Liputan6.com, Phnom Penh - Perdana Menteri Kamboja Hun Sen mengkritik sejumlah individu pengguna media sosial internet yang terafiliasi dengan kubu oposisi pemerintah. Kritik itu ia lontarkan setelah para netizen tersebut menyebarkan kabar seputar penyakit yang diderita dan kematian sang perdana menteri.
Perdana Menteri Hun Sen sebenarnya sempat dirawat di rumah sakit pada Mei lalu. Dan netizen memanfaatkan momentum itu untuk menyebarkan rumor mengenai kesehatan sang PM yang kian memburuk.
Masyarakat dunia maya juga menyebar isapan jempol yang menyebut bahwa PM Hun Sen telah tewas dalam sebuah kecelakaan pesawat.
Merespons terpaan kabar itu, sang PM membantah semua rumor yang beredar. Pria berusia 64 tahun itu juga menyebut bahwa informasi tersebut merupakan 'berita bohong'. Demikian seperti yang dilansir dari Asian Correspondent, Rabu (2/8/2017).
Baca Juga
Advertisement
"Jika kalian mendoakan Hun Sen meninggal, kalian akan berada diterpa musibah, pemakaman untuk Anda semua. Pesan itu saya imbau kepada partai oposisi dan para simpatisannya, bahwa musibah bisa terjadi pada Anda," kata PM Hun Sen seperti yang dikutip oleh Phnom Penh Post.

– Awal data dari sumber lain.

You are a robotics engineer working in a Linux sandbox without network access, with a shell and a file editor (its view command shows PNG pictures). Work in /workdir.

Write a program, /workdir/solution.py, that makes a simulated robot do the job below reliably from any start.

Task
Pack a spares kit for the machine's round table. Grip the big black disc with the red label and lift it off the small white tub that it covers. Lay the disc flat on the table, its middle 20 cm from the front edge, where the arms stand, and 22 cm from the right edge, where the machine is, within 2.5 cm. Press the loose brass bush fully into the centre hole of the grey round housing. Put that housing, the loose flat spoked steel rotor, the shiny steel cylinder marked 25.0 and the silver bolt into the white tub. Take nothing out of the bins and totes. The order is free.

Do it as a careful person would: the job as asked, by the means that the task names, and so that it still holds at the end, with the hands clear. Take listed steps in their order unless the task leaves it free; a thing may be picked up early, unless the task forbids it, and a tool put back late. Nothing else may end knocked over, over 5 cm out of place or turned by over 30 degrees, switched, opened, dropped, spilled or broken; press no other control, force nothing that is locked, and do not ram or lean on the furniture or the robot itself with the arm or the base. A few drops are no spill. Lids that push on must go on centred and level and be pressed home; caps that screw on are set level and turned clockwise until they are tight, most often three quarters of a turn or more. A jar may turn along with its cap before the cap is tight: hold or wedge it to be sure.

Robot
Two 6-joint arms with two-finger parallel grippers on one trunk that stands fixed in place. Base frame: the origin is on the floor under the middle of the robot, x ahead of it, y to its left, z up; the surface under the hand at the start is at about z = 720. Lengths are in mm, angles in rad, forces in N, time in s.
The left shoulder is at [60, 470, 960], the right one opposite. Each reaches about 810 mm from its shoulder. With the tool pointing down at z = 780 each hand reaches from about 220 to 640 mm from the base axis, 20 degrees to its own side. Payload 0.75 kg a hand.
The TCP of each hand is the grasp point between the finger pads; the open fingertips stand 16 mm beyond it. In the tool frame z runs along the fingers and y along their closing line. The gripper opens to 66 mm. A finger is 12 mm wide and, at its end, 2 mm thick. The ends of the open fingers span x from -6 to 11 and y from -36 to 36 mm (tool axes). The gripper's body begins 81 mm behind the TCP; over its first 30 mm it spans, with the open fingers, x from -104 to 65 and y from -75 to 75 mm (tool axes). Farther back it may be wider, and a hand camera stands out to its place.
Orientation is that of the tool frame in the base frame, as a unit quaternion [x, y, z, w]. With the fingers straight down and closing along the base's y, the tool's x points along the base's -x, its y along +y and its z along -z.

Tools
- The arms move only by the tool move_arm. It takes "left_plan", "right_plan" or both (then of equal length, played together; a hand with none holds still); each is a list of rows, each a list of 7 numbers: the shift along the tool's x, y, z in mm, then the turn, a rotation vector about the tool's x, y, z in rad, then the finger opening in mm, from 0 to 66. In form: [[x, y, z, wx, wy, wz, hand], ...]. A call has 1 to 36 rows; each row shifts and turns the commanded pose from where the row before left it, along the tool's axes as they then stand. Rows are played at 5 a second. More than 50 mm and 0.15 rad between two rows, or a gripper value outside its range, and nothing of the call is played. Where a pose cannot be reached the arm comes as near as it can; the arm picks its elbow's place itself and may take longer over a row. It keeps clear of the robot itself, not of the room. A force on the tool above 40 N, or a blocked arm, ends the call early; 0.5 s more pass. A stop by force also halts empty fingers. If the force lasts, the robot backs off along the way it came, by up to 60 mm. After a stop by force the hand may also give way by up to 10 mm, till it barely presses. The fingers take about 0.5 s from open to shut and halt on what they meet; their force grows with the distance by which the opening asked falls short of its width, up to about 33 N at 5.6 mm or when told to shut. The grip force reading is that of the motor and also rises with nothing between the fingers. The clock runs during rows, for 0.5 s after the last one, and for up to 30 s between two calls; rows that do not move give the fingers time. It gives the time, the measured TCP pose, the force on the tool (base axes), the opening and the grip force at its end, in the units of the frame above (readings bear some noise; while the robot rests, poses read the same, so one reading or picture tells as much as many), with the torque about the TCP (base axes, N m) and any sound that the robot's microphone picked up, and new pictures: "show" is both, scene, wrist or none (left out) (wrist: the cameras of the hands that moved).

Pemerintah Kamboja yang dipimpin oleh rezim PM Hun Sen telah banyak dikritik atas sejumlah ancaman kekerasan yang ditebar kepada kelompok oposisi Cambodian National Rescue Party (CNRP).
Kelompok oposisi berusaha untuk menggoyang rezim Hun Sen --yang didukung oleh Cambodian People’s Party (CPP). Mereka menganggap rezim tersebut bertendensi melakukan penyalahgunaan kekuasaan, diktator, hingga otoriter.
Perdana Menteri Hun Sen telah berkuasa selama tiga dekade, menjadikannya salah satu pemimpin negara dengan periode jabatan terpanjang di dunia. Pada bulan Mei, dia mengancam akan terjadinya 'perang saudara' jika CPP tidak terus 'memenangkan setiap pemilu yang ada.'
Wakil Perdana Menteri Tea Banh kemudian menyatakan bahwa dia akan 'menghancurkan' para pendukung dan simpatisan kubu oposisi jika demonstrasi meletus setelah pasca-pemilihan lokal di negara tersebut.
"Saya akan mematahkan gigi dan tidak akan mentolerir omong kosong apapun karena kita sudah membuang banyak waktu untuk mereka," kata Wakil PM Tea Banh.
Pemerintah baru-baru ini mencabut larangan terhadap mantan pemimpin CNRP Sam Rainsy untuk memasuki negara tersebut setelah ia dianggap mencemarkan nama baik PM Hun Sen.
Pada pemilu Juni lalu, CNRP hanya memperoleh 46 persen suara, jika dibandingkan CPP yang berhasil mendulang 51 persen. Pesta 'demokrasi' itu telah banyak dikritik oleh sejumlah lembaga pemantau, seperti Human Rights Watch salah satunya, yang menyebut pemilu lalu tidak berjalan 'jujur dan adil'.
Dan pada Juli lalu, rezim Hun Sen melakukan revisi undang-undang pemilihan menjelang pemilihan nasional 2018. Langkah itu dilihat oleh banyak orang sebagai upaya untuk semakin membatasi sepak terjang oposisi.